His hands shook as he put the keys in the ignition. Even after he drove off, removed his shirt, and wrapped the blanket around his naked chest, he could not stop shivering. He circled the neighborhood and passed the trattoria twice—once coming north, once coming south. Unless you looked closely, and you knew a neon sign had been put up two hours before, it was impossible to see any damage from the road. No police would investigate until morning at the earliest, he told himself. By that time, he would be at work, where it was impossible to concentrate on anything but the secure attachment of armrest to seat.

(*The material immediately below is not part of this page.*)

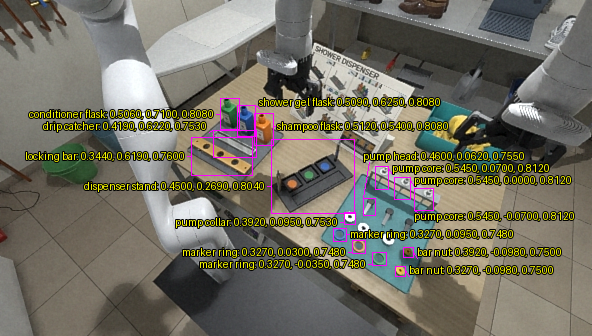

And yet he finds he cannot go to work. He has not slept at all, not even after the bath he took in the middle of the night, or the change of clothes, or the cup of warm milk he fixed himself in the kitchen. He has pushed the chair closer to Maddalena’s bed and lays his head on her arm. He closes his eyes. People move in and out of the room. He should call Mr. Hannagan, explain his absence, but he doesn’t. He will keep completely still, his muscles throbbing, his bones fragile as chalk. If he moves, as Brenda tries to get him to do—her hands on his shoulder, her cheek against his ear—he will break into a thousand pieces.
16
Old Women
WHEN MADDALENA WAKES, she finds an old woman asleep in the chair beside her. A blanket is pulled up to her neck. She still wears her shoes. Her fingers clasp a rosary. At first, Maddalena does not recognize her. The old woman’s face is turned toward the window, and the light is poor. It must be the middle of the night, but there is no clock on the wall. There are only unfamiliar shadows: squares of lattice, an umbrella shape, an inch-thick line slanted from floor to ceiling. Maddalena tries to lift her shoulders, but they are too heavy. She smells roasted chicken, applesauce, detergent. Beyond the fuzzy glow of the doorway sit a desk and a large metal crate on rollers. A figure passes, then another. They move like women, swaying their hips. Sashaying. One of them stops at the desk. She gestures with her hands. Her mouth opens and closes. She pushes the metal crate away, but the wheels make no noise as they glide across the floor. Her footsteps, too, are silent.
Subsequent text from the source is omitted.